Quando i giorni sono pochi purtroppo scegliere cosa tagliare è inevitabile. La domanda quanti giorni a Bali diventa utile proprio perché obbliga a decidere che tipo di viaggio si vuole vivere. Se l’obiettivo è mare e relax, conviene concentrare le notti in una zona costiera e inserire solo un soggiorno breve nell’interno. Se l’obiettivo è cultura e natura, Ubud e dintorni diventano il punto di riferimento e il mare può essere una parentesi più breve.

9. Errori tipici nella scelta dei giorni a Bali e come evitarli

Il primo errore è pensare che Bali sia piccola e quindi facile. Il secondo errore è cambiare alloggio troppo spesso, con l’idea di ottimizzare, e invece si ottiene solo stress e perdite di tempo dovuti agli spostamenti. Il terzo errore è inserire troppe escursioni in giornate consecutive senza lasciare spazio a recupero e imprevisti. Un altro errore comune è impostare l’itinerario in modo superficiale senza valutare i tempi tra una tappa e l’altra perché Bali è piena di luoghi splendidi ma la logistica decide se si vivranno bene o meno.

Quando si chiede quanti giorni a Bali, la risposta migliore spesso è quella che porta a un viaggio sostenibile, non a una lista di tappe.

10. FAQ – Domande poste di frequente

10.1 Quante notti a Ubud per un primo viaggio a Bali?

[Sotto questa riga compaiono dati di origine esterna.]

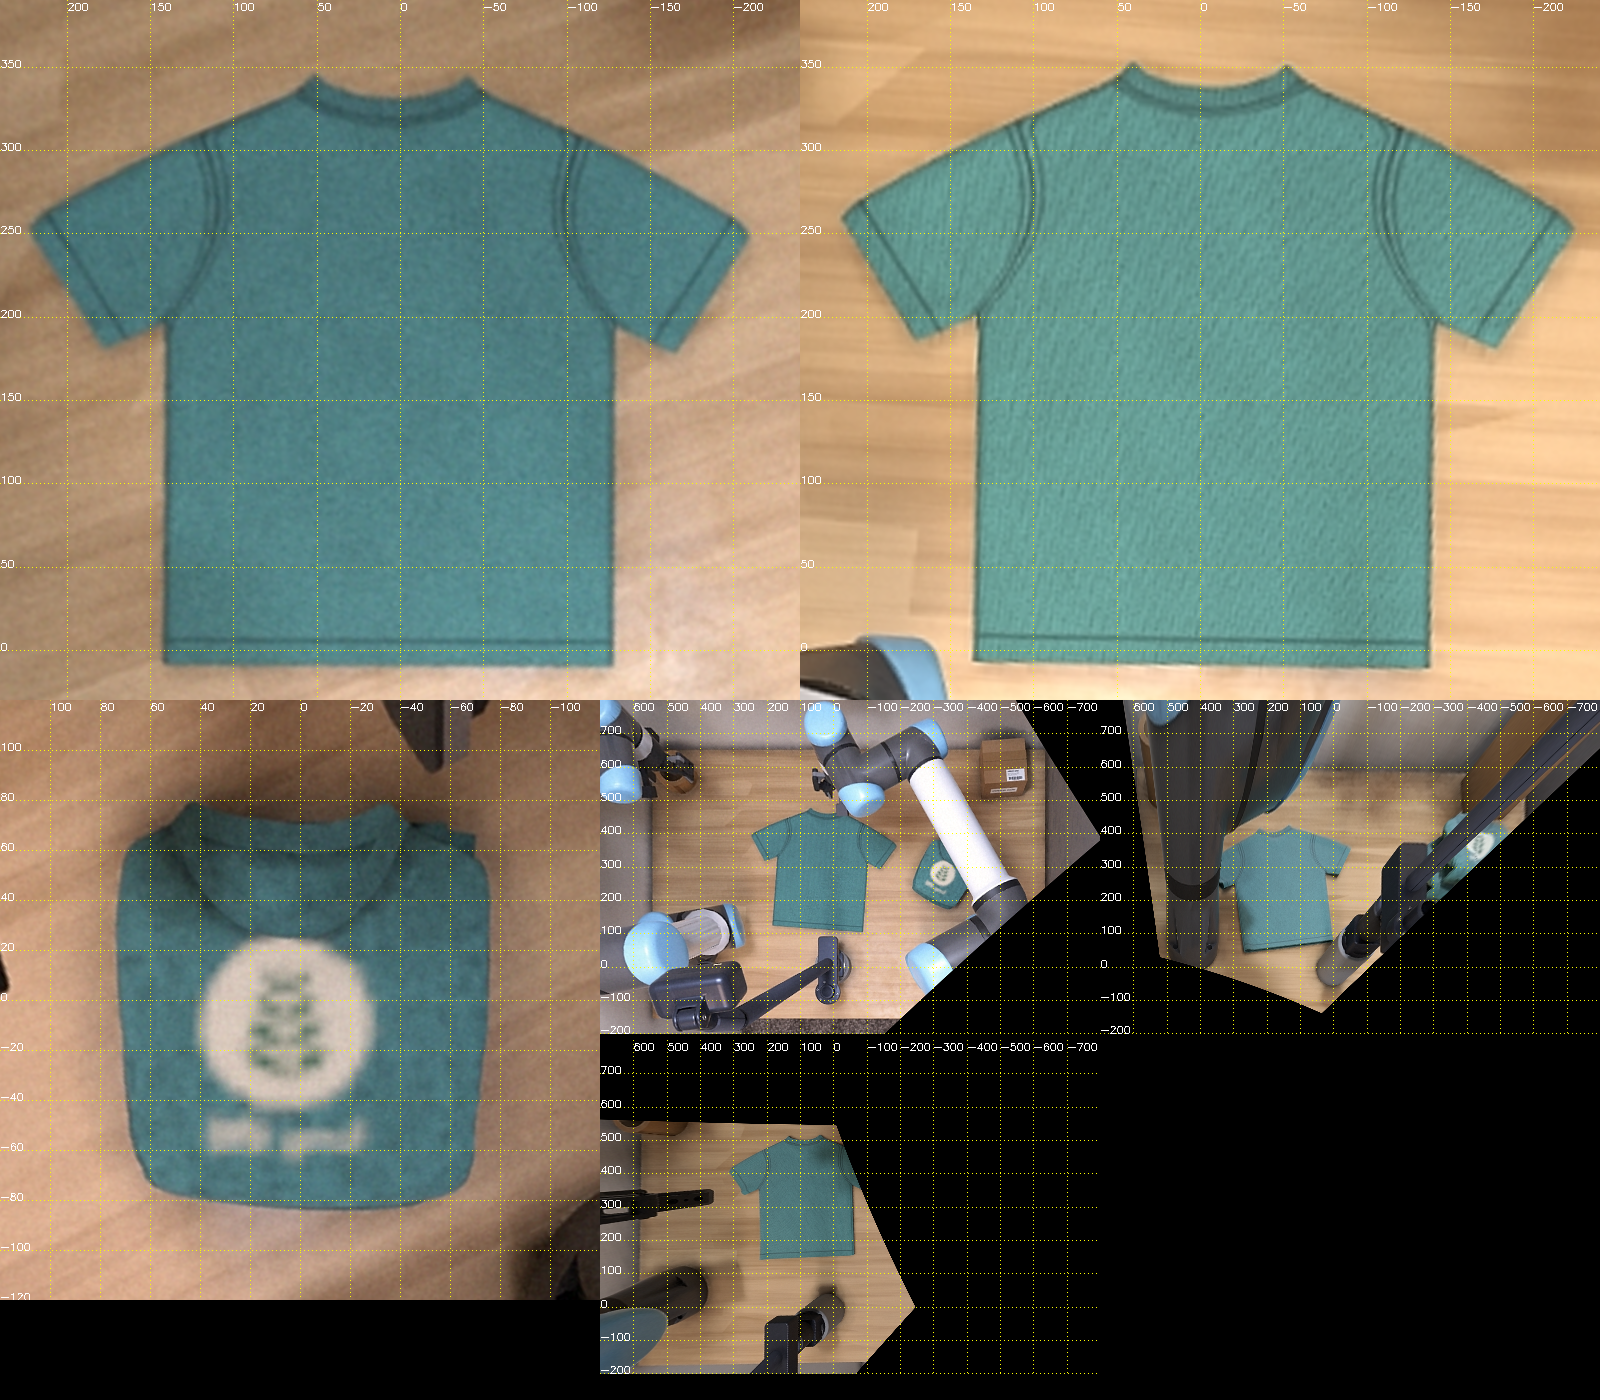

In genere Ubud rende bene con almeno tre notti, perché tra centro, risaie, templi e natura le giornate si riempiono facilmente senza dover correre. Con 7 giorni a Bali spesso è la base principale, con 10 giorni a Bali diventa ancora più comoda perché si può alternare giornate piene e giornate leggere.

10.2 Conviene cambiare hotel spesso o fare pochi spostamenti?

Poche basi quasi sempre migliorano l’esperienza. Cambiare spesso può avere senso solo se si ha un piano molto chiaro e si accetta che ogni cambio porta via tempo e energia. Per scegliere quanti giorni a Bali, la regola delle basi è uno dei criteri più utili.

10.3 Bali è adatta con bambini?

Sì, soprattutto se l’itinerario è costruito con ritmi più tranquilli e spostamenti contenuti. In questo caso spesso vale la pena considerare più giorni perché la logistica richiede margini di manovra. A prescindere da tutto si consiglia una lettura attenta degli aggiornamenti di Viaggiare Sicuri.

10.4 Si può vedere Bali senza scooter?

Sì, ma cambia l’organizzazione. Serve più attenzione alla scelta delle basi e spesso è utile un driver per certe giornate. Anche questo incide su quanti giorni a Bali conviene dedicare, perché con una logistica meno agile si perde più tempo negli spostamenti.

10.5 Meglio solo Bali o Bali + Lombok/Gili?

Dipende dall’obiettivo. Se si ha una settimana, spesso è più soddisfacente concentrarsi su Bali. Se si hanno 14 giorni, Bali e Lombok diventano un abbinamento naturale, mentre le Gili possono essere una scelta più orientata al mare e al relax. In ogni caso, l’estensione ha senso quando non costringe a comprimere Bali al punto da renderla una corsa.